2008-08-29 Thread Avram Aelony


Hi Martin,

Sorry for the late reply.  I realize this might now be straying too  
far from r-help, if there is a better forum for this topic (R use  
with Hadoop) please let me know.


I agree it would indeed be great to leverage Hadoop via R syntax or R  
itself.  A first step is figuring out how computations could be  
translated into map and reduce steps.  I am beginning to see efforts  
in this direction:


http://ml-site.grantingersoll.com/index.php?title=Incubator_proposal
http://www.cs.stanford.edu/people/ang//papers/nips06- 
mapreducemulticore.pdf

http://cwiki.apache.org/MAHOUT/

Per Wikipedia, "A mahout is a person who drives an elephant".  It  
would be nice if PIG and R either played well together or adopted  
each other's strengths (in driving the Hadoop elephant)!



Avram






On Aug 22, 2008, at 9:24 AM, Martin Morgan wrote:


Hi Avram --

My understanding is that Google-like map / reduce achieves throughput
by coordinating distributed calculation with distributed data.

snow, Rmpi, nws, etc provide a way of distributing calculations, but
don't help with coordinating distributed calculation with distributed
data.

SQL (at least naively implemented as a single database server) doesn't
help with distributed data and the overhead of data movement from the
server to compute nodes might be devastating. A shared file system
across compute nodes (the implicit approach usually taken parallel R
applications) offloads data distribution to the file system, which may
be effective for not-too-large (10's of GB?) data.

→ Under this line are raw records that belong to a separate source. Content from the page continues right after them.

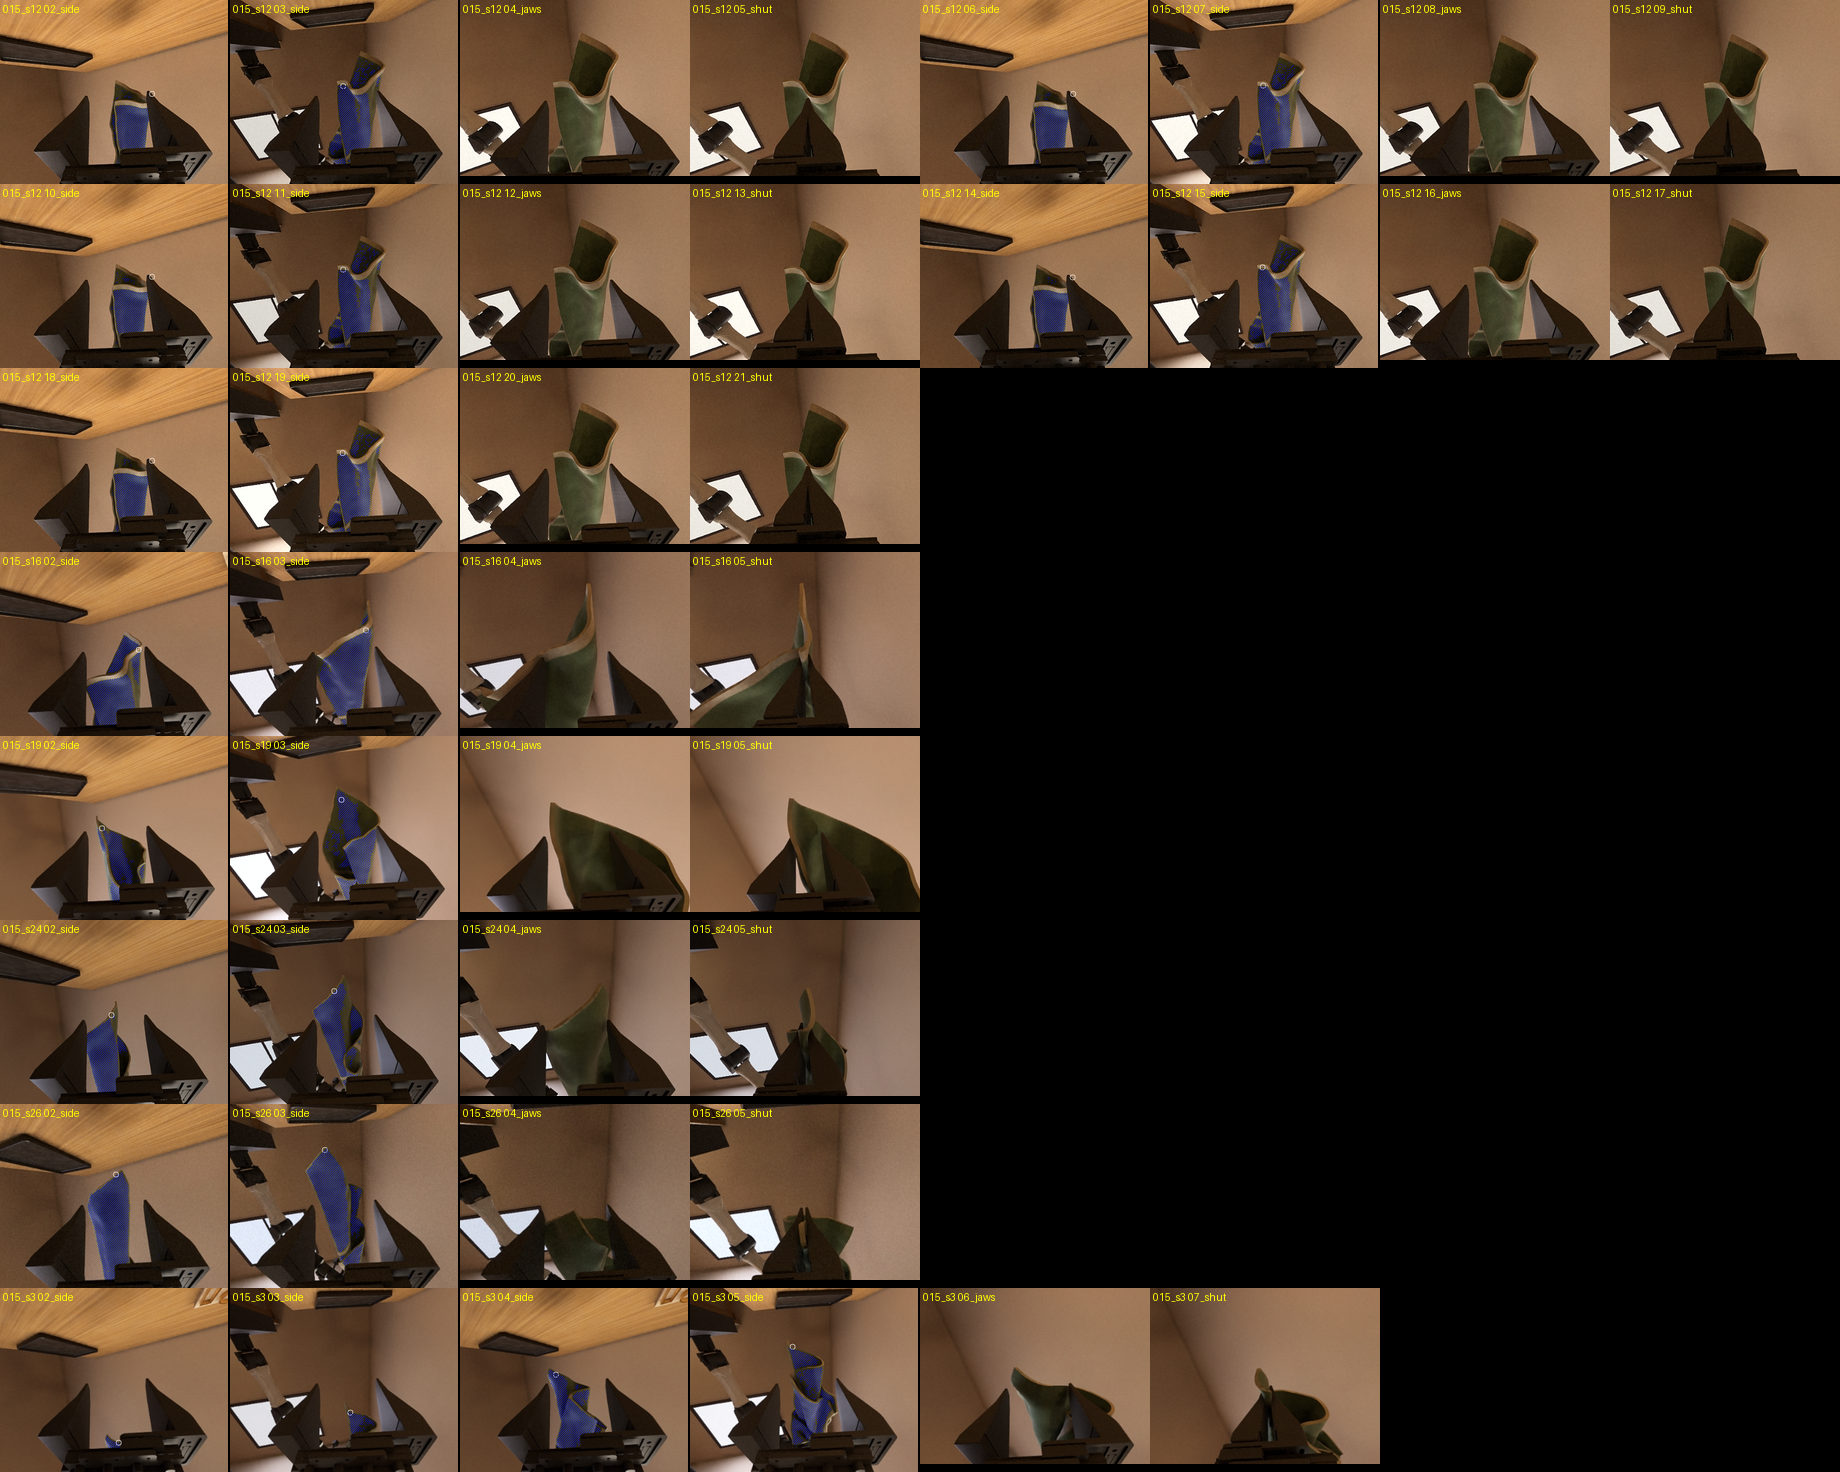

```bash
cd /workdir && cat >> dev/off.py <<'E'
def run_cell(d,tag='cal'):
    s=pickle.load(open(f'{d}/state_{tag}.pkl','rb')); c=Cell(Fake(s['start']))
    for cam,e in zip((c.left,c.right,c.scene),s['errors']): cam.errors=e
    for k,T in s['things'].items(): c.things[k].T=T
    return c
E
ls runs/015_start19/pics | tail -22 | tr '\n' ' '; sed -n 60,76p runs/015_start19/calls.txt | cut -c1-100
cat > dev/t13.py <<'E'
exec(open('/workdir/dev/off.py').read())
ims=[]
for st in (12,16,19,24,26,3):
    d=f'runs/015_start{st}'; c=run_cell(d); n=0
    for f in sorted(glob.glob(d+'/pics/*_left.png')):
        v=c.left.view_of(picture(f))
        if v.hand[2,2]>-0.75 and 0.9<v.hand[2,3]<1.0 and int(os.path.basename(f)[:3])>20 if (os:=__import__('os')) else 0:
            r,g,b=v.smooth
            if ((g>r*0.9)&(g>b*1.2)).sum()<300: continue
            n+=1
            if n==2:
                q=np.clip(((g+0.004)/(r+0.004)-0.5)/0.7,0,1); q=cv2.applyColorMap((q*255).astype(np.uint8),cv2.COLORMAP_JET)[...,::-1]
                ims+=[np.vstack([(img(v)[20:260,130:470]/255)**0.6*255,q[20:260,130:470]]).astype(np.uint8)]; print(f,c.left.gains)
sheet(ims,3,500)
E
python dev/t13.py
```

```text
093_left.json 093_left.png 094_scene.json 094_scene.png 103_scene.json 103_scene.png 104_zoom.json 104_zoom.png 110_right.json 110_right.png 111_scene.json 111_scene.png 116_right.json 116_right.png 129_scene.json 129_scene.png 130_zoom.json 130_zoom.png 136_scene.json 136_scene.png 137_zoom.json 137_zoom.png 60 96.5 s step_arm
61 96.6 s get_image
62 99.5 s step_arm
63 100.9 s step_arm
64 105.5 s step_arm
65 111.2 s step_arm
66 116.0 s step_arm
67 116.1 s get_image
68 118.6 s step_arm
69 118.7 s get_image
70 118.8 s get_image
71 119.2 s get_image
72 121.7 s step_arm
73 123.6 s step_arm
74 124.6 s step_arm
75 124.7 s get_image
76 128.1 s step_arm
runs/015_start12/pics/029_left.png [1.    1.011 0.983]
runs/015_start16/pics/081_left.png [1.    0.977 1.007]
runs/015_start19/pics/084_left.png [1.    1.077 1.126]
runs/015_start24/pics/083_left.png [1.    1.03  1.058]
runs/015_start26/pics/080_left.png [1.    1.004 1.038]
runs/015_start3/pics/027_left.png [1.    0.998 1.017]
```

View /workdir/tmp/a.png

Many non-trivial R algorithms are not directly usable in distributed
map, because they expect to operate on 'all of the data' rather than
on data chunks. Out-of-the-box 'reduce' in R is limited really to
collation (the parallel lapply-like functions) or sapply-like
simplification; one would rather have more talented reducers (e.g., to
aggregate bootstrap results).

The list of talents required to exploit Hadoop starts to become
intimidating (R, Java, Hadoop, PIG, + cluster management, etc), so it
would certainly be useful to have that encapsulated in a way that
requires only R skills!

Martin

<[EMAIL PROTECTED]> writes:


Hi

Apart from database interfaces such as sqldf which Gabor has
mentioned, there are also packages specifically for handling large
data: see the "ff" package, for instance.

I am currently playing with parallelizing R computations via  
Hadoop. I

haven't looked at PIG yet though.

Rory


-Original Message- From: [EMAIL PROTECTED]
[mailto:[EMAIL PROTECTED] On Behalf Of Roland Rau  
Sent: 21

August 2008 20:04 To: Avram Aelony Cc: r-help@r-project.org Subject:
Re: [R] Large data sets with R (binding to hadoop available?)

Hi

Avram Aelony wrote:

Dear R community,
I find R fantastic and use R whenever I can for my data analytic
needs.  Certain data sets, however, are so large that other tools
seem to be needed to pre-process data such that it can be brought
into R for further analysis.
Questions I have for the many expert contributors on this list are:
1. How do others handle situations of large data sets (gigabytes,
terabytes) for analysis in R ?


I usually try to store the data in an SQLite database and interface

via functions from the packages RSQLite (and DBI).


No idea about Question No. 2, though.

Hope this helps,
Roland


P.S. When I am sure that I only need a certain subset of large data

sets, I still prefer to do some pre-processing in awk (gawk).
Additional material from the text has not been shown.